Why This Matters Clinically
Families and clinicians exploring CBD for autism need to know the evidence does not yet support claims that it meaningfully improves core social difficulties. However, if parents are already considering CBD, secondary benefits in anxiety and stress reduction might be relevant to individual decision-making, though the effect sizes are small.
Study Snapshot
| Study Design | Randomized double-blind placebo-controlled crossover trial |
| Population | 29 autistic children (18 male), ages 5 to 12 years (mean 9.62 years) |
| Intervention | Weight-based CBD oil at 10 mg/kg/day or matched placebo, two 12-week periods separated by 8-week washout |
| Primary Outcome | Social Responsiveness Scale-2 (SRS-2) |
| Key Result | CBD did not significantly improve SRS-2 versus placebo (p = 0.125); secondary improvements in DBC-2 social relating (p = 0.024), anxiety (p = 0.002), and parental stress (p = 0.044) |
Where This Paper Deserves Skepticism
This is a small pilot (N=29) that failed its primary endpoint, which alone limits confidence. The dissociation between null primary and positive secondary outcomes invites publication bias concerns and multiple comparisons inflation, particularly since secondary measures were measured but not pre-specified as coprimary. The abstract does not detail dropout rates, compliance verification, or whether the 8-week washout was adequate for a crossover design. Generalizability to children outside this narrow age and demographic window is unknown, and we do not know funding source or potential conflicts.
Dr. Caplan’s Take
I interpret this as a well-designed but underpowered pilot that found no benefit on the outcome measure that matters most clinically, the core social difficulties in autism. The secondary improvements in anxiety and parental stress are intriguing but modest in magnitude, and they may reflect placebo response, natural variation, or measurement error rather than a true drug effect when you consider the number of comparisons and the failure of the prespecified primary outcome.
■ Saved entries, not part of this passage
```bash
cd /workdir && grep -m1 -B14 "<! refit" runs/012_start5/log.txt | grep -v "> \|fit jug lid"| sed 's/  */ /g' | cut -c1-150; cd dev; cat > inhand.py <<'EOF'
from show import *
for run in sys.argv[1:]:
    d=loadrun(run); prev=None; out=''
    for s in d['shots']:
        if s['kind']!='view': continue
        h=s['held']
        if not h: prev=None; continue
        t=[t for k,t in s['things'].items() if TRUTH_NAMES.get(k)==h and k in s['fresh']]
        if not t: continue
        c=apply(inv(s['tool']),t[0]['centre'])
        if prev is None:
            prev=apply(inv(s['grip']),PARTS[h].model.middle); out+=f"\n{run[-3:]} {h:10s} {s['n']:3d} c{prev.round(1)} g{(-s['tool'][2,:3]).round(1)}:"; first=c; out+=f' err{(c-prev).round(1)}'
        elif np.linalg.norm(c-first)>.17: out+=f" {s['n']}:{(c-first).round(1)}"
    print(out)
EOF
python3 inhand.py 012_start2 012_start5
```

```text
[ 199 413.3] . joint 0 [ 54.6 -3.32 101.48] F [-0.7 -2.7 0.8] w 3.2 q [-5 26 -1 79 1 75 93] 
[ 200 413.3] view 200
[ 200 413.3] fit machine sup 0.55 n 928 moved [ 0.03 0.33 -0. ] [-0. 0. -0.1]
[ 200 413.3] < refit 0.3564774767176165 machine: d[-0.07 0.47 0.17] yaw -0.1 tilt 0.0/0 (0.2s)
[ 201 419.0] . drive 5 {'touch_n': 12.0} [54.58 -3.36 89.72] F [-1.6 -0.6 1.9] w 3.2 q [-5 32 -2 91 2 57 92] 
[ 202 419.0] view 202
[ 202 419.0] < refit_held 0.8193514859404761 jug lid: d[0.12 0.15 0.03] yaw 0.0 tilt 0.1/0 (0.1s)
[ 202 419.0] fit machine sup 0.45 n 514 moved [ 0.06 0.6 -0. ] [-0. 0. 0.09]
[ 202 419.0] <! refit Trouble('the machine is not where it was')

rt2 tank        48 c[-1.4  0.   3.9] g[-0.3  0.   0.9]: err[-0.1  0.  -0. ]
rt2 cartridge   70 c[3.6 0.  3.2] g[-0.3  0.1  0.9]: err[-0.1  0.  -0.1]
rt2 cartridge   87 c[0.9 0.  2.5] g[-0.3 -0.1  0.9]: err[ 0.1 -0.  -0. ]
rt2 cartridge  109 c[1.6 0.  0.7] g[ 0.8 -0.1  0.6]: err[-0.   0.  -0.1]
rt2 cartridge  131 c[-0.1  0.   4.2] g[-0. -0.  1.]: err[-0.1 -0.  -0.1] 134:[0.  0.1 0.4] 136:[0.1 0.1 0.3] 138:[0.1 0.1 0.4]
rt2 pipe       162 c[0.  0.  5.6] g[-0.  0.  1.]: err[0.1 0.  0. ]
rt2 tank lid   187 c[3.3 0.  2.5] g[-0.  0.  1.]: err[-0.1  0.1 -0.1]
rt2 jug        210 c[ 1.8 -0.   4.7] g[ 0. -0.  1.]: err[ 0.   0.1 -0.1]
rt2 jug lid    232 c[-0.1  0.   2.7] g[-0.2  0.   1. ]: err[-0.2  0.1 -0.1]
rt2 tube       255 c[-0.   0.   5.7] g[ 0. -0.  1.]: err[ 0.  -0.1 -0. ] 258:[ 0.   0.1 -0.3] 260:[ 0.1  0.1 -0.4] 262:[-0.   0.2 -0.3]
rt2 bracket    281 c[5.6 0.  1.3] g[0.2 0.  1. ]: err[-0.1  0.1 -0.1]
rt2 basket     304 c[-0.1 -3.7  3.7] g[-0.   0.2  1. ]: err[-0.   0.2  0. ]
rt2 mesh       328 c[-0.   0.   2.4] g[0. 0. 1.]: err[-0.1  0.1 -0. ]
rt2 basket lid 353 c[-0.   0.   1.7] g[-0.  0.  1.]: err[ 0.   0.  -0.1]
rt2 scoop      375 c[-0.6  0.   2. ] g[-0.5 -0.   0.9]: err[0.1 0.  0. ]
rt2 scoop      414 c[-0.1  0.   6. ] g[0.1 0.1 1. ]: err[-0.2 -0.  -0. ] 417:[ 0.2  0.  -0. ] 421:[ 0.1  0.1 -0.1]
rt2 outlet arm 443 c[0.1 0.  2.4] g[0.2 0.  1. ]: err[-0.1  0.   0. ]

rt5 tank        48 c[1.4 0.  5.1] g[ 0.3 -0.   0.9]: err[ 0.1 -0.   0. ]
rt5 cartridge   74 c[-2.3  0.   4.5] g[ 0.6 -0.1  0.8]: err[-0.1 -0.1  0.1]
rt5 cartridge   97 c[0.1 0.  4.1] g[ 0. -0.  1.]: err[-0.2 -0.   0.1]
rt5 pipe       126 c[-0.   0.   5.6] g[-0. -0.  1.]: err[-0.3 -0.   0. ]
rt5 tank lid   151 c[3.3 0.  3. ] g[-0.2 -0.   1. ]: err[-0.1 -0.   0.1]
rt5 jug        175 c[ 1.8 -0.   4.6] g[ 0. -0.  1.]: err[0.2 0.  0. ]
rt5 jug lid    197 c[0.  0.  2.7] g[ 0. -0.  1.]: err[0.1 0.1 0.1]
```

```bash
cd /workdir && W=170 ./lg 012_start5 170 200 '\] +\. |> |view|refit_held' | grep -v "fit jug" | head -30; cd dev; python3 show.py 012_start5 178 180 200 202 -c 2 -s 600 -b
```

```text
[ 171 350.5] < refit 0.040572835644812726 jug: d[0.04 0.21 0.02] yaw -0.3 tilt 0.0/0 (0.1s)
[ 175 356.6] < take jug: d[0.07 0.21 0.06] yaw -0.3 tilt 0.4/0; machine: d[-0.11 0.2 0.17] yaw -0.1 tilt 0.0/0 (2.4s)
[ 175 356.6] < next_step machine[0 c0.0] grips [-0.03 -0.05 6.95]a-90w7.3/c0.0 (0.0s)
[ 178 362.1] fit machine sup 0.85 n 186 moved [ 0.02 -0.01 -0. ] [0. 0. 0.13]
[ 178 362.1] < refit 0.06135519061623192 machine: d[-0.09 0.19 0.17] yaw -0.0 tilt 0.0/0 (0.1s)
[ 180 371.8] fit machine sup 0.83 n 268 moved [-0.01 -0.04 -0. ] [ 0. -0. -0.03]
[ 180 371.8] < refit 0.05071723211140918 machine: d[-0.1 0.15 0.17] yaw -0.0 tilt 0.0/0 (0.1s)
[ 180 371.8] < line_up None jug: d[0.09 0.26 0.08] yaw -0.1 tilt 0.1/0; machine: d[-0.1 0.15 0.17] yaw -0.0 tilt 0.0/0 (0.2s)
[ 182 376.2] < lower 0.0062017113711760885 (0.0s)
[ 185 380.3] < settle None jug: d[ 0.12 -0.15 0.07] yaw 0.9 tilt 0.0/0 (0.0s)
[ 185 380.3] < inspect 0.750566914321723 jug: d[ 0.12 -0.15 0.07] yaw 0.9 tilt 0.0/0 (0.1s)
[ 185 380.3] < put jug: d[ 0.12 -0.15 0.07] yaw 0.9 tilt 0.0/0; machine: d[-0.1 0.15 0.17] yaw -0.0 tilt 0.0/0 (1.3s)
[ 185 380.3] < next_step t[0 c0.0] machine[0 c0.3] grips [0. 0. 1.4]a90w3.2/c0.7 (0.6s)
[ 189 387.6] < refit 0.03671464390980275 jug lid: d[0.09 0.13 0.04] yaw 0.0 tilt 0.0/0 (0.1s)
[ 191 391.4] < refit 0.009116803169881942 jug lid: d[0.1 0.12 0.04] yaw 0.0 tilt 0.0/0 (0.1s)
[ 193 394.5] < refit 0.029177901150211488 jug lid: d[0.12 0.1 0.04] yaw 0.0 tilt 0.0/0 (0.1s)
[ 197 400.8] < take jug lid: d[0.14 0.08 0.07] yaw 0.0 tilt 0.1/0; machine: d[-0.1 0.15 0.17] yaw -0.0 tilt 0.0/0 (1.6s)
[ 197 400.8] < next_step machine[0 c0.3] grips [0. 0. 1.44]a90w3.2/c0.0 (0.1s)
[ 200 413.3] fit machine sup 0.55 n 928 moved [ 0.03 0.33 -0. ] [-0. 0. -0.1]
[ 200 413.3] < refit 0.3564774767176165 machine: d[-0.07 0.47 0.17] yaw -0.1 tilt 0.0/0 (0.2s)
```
Until larger, pre-registered trials specifically powered for secondary outcomes emerge, I do not see enough here to recommend CBD as a treatment for autism’s social core, though individual families already committed to a trial might reasonably track their child’s anxiety or behavior empirically.
Clinical Bottom Line
CBD oil did not improve social responsiveness in this small trial, and while secondary measures showed modest gains, the failure of the primary outcome and small sample size do not yet support clinical use for autism. Families and clinicians should be cautious about claims that CBD improves core autism features.